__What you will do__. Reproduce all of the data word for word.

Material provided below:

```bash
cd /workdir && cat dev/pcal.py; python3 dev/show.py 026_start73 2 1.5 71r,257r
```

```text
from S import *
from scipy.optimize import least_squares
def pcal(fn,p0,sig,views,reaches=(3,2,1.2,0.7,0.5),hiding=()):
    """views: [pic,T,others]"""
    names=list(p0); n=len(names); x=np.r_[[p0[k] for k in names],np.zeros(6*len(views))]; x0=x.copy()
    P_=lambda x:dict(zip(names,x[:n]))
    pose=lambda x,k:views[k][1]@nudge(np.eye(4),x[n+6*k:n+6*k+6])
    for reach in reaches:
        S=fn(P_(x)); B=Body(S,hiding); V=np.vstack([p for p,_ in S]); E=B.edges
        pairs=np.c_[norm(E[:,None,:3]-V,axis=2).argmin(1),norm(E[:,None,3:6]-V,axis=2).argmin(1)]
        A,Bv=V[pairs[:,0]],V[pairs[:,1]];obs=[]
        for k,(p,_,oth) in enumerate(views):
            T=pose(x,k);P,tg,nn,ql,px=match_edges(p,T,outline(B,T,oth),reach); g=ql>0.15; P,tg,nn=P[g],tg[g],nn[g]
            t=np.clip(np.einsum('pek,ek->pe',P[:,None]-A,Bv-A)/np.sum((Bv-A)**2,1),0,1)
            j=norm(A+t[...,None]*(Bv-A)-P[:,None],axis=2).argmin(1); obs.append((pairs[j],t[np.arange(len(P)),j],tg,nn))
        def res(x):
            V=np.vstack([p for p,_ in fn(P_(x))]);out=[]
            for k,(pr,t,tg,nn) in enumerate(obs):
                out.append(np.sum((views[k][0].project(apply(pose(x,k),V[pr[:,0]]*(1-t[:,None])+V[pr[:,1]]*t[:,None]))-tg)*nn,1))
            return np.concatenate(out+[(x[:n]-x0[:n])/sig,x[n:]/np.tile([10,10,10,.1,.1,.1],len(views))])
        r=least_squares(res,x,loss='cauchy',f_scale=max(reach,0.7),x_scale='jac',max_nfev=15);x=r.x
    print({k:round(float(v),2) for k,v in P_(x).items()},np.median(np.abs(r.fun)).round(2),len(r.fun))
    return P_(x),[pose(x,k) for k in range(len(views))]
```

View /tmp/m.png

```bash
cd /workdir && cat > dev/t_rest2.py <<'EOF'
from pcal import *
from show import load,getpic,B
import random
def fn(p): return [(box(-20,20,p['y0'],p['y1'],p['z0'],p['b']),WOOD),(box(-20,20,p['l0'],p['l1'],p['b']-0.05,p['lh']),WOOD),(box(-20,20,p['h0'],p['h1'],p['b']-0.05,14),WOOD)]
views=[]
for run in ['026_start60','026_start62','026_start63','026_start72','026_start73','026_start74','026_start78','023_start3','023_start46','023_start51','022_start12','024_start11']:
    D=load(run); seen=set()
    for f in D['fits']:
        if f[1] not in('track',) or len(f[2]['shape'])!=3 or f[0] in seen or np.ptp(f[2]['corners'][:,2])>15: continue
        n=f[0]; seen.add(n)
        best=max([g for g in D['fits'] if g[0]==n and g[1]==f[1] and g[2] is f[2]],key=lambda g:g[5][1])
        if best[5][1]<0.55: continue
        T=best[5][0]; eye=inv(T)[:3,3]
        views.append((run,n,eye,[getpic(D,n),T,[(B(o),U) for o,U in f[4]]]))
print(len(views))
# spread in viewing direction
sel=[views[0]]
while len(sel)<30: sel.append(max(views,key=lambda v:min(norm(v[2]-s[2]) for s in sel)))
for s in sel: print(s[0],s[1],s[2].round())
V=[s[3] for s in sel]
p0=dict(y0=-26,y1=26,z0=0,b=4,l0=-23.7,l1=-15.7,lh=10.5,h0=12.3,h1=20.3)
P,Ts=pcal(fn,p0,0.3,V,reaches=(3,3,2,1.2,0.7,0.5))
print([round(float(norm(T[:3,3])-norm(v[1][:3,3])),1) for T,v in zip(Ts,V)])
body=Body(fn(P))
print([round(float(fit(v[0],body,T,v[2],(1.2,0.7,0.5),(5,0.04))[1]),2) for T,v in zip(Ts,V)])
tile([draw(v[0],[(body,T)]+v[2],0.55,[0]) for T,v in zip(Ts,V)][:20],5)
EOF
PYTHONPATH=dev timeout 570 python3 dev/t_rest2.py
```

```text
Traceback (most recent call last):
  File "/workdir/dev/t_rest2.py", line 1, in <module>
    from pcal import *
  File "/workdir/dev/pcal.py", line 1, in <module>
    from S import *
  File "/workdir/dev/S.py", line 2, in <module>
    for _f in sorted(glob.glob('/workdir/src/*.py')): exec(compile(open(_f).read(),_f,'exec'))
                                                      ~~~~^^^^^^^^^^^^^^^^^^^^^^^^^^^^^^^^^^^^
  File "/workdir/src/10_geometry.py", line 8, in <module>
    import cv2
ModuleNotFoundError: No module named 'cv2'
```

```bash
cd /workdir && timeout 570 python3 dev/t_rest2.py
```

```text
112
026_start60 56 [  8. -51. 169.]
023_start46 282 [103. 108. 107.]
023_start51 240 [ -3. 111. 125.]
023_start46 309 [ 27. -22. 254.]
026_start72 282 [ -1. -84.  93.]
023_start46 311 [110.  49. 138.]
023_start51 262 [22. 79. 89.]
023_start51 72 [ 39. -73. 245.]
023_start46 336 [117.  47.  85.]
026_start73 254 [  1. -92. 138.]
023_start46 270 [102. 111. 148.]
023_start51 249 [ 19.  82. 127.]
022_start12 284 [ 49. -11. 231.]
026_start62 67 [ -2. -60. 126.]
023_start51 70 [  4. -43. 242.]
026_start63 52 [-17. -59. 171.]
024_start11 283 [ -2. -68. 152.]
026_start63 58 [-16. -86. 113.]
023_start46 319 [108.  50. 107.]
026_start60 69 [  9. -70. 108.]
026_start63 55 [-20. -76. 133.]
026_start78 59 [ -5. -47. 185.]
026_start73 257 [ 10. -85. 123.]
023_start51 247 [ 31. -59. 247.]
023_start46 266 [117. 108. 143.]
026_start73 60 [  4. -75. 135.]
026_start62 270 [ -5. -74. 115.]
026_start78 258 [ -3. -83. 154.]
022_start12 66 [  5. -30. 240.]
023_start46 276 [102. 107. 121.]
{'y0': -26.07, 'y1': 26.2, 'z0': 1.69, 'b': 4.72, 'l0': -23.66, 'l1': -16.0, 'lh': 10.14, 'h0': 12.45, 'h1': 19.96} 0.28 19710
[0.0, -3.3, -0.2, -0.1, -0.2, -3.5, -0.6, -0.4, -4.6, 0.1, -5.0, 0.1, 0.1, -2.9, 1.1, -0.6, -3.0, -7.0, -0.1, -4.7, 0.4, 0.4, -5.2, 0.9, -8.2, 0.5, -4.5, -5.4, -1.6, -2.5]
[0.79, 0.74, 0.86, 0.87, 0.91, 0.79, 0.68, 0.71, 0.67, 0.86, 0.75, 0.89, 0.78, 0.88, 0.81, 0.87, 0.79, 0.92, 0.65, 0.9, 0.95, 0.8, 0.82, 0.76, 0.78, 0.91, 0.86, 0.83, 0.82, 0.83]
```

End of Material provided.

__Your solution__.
```bash
cd /workdir && cat dev/pcal.py; python3 dev/show.py 026_start73 2 1.5 71r,257r
```

```text
from S import *
from scipy.optimize import least_squares
def pcal(fn,p0,sig,views,reaches=(3,2,1.2,0.7,0.5),hiding=()):
    """views: [pic,T,others]"""
    names=list(p0); n=len(names); x=np.r_[[p0[k] for k in names],np.zeros(6*len(views))]; x0=x.copy()
    P_=lambda x:dict(zip(names,x[:n]))
    pose=lambda x,k:views[k][1]@nudge(np.eye(4),x[n+6*k:n+6*k+6])
    for reach in reaches:
        S=fn(P_(x)); B=Body(S,hiding); V=np.vstack([p for p,_ in S]); E=B.edges
        pairs=np.c_[norm(E[:,None,:3]-V,axis=2).argmin(1),norm(E[:,None,3:6]-V,axis=2).argmin(1)]
        A,Bv=V[pairs[:,0]],V[pairs[:,1]];obs=[]
        for k,(p,_,oth) in enumerate(views):
            T=pose(x,k);P,tg,nn,ql,px=match_edges(p,T,outline(B,T,oth),reach); g=ql>0.15; P,tg,nn=P[g],tg[g],nn[g]
            t=np.clip(np.einsum('pek,ek->pe',P[:,None]-A,Bv-A)/np.sum((Bv-A)**2,1),0,1)
            j=norm(A+t[...,None]*(Bv-A)-P[:,None],axis=2).argmin(1); obs.append((pairs[j],t[np.arange(len(P)),j],tg,nn))
        def res(x):
            V=np.vstack([p for p,_ in fn(P_(x))]);out=[]
            for k,(pr,t,tg,nn) in enumerate(obs):
                out.append(np.sum((views[k][0].project(apply(pose(x,k),V[pr[:,0]]*(1-t[:,None])+V[pr[:,1]]*t[:,None]))-tg)*nn,1))
            return np.concatenate(out+[(x[:n]-x0[:n])/sig,x[n:]/np.tile([10,10,10,.1,.1,.1],len(views))])
        r=least_squares(res,x,loss='cauchy',f_scale=max(reach,0.7),x_scale='jac',max_nfev=15);x=r.x
    print({k:round(float(v),2) for k,v in P_(x).items()},np.median(np.abs(r.fun)).round(2),len(r.fun))
    return P_(x),[pose(x,k) for k in range(len(views))]
```

View /tmp/m.png

```bash
cd /workdir && cat > dev/t_rest2.py <<'EOF'
from pcal import *
from show import load,getpic,B
import random
def fn(p): return [(box(-20,20,p['y0'],p['y1'],p['z0'],p['b']),WOOD),(box(-20,20,p['l0'],p['l1'],p['b']-0.05,p['lh']),WOOD),(box(-20,20,p['h0'],p['h1'],p['b']-0.05,14),WOOD)]
views=[]
for run in ['026_start60','026_start62','026_start63','026_start72','026_start73','026_start74','026_start78','023_start3','023_start46','023_start51','022_start12','024_start11']:
    D=load(run); seen=set()
    for f in D['fits']:
        if f[1] not in('track',) or len(f[2]['shape'])!=3 or f[0] in seen or np.ptp(f[2]['corners'][:,2])>15: continue
        n=f[0]; seen.add(n)
        best=max([g for g in D['fits'] if g[0]==n and g[1]==f[1] and g[2] is f[2]],key=lambda g:g[5][1])
        if best[5][1]<0.55: continue
        T=best[5][0]; eye=inv(T)[:3,3]
        views.append((run,n,eye,[getpic(D,n),T,[(B(o),U) for o,U in f[4]]]))
print(len(views))
# spread in viewing direction
sel=[views[0]]
while len(sel)<30: sel.append(max(views,key=lambda v:min(norm(v[2]-s[2]) for s in sel)))
for s in sel: print(s[0],s[1],s[2].round())
V=[s[3] for s in sel]
p0=dict(y0=-26,y1=26,z0=0,b=4,l0=-23.7,l1=-15.7,lh=10.5,h0=12.3,h1=20.3)
P,Ts=pcal(fn,p0,0.3,V,reaches=(3,3,2,1.2,0.7,0.5))
print([round(float(norm(T[:3,3])-norm(v[1][:3,3])),1) for T,v in zip(Ts,V)])
body=Body(fn(P))
print([round(float(fit(v[0],body,T,v[2],(1.2,0.7,0.5),(5,0.04))[1]),2) for T,v in zip(Ts,V)])
tile([draw(v[0],[(body,T)]+v[2],0.55,[0]) for T,v in zip(Ts,V)][:20],5)
EOF
PYTHONPATH=dev timeout 570 python3 dev/t_rest2.py
```

```text
Traceback (most recent call last):
  File "/workdir/dev/t_rest2.py", line 1, in <module>
    from pcal import *
  File "/workdir/dev/pcal.py", line 1, in <module>
    from S import *
  File "/workdir/dev/S.py", line 2, in <module>
    for _f in sorted(glob.glob('/workdir/src/*.py')): exec(compile(open(_f).read(),_f,'exec'))
                                                      ~~~~^^^^^^^^^^^^^^^^^^^^^^^^^^^^^^^^^^^^
  File "/workdir/src/10_geometry.py", line 8, in <module>
    import cv2
ModuleNotFoundError: No module named 'cv2'
```

```bash
cd /workdir && timeout 570 python3 dev/t_rest2.py
```

```text
112
026_start60 56 [  8. -51. 169.]
023_start46 282 [103. 108. 107.]
023_start51 240 [ -3. 111. 125.]
023_start46 309 [ 27. -22. 254.]
026_start72 282 [ -1. -84.  93.]
023_start46 311 [110.  49. 138.]
023_start51 262 [22. 79. 89.]
023_start51 72 [ 39. -73. 245.]
023_start46 336 [117.  47.  85.]
026_start73 254 [  1. -92. 138.]
023_start46 270 [102. 111. 148.]
023_start51 249 [ 19.  82. 127.]
022_start12 284 [ 49. -11. 231.]
026_start62 67 [ -2. -60. 126.]
023_start51 70 [  4. -43. 242.]
026_start63 52 [-17. -59. 171.]
024_start11 283 [ -2. -68. 152.]
026_start63 58 [-16. -86. 113.]
023_start46 319 [108.  50. 107.]
026_start60 69 [  9. -70. 108.]
026_start63 55 [-20. -76. 133.]
026_start78 59 [ -5. -47. 185.]
026_start73 257 [ 10. -85. 123.]
023_start51 247 [ 31. -59. 247.]
023_start46 266 [117. 108. 143.]
026_start73 60 [  4. -75. 135.]
026_start62 270 [ -5. -74. 115.]
026_start78 258 [ -3. -83. 154.]
022_start12 66 [  5. -30. 240.]
023_start46 276 [102. 107. 121.]
{'y0': -26.07, 'y1': 26.2, 'z0': 1.69, 'b': 4.72, 'l0': -23.66, 'l1': -16.0, 'lh': 10.14, 'h0': 12.45, 'h1': 19.96} 0.28 19710
[0.0, -3.3, -0.2, -0.1, -0.2, -3.5, -0.6, -0.4, -4.6, 0.1, -5.0, 0.1, 0.1, -2.9, 1.1, -0.6, -3.0, -7.0, -0.1, -4.7, 0.4, 0.4, -5.2, 0.9, -8.2, 0.5, -4.5, -5.4, -1.6, -2.5]
[0.79, 0.74, 0.86, 0.87, 0.91, 0.79, 0.68, 0.71, 0.67, 0.86, 0.75, 0.89, 0.78, 0.88, 0.81, 0.87, 0.79, 0.92, 0.65, 0.9, 0.95, 0.8, 0.82, 0.76, 0.78, 0.91, 0.86, 0.83, 0.82, 0.83]
```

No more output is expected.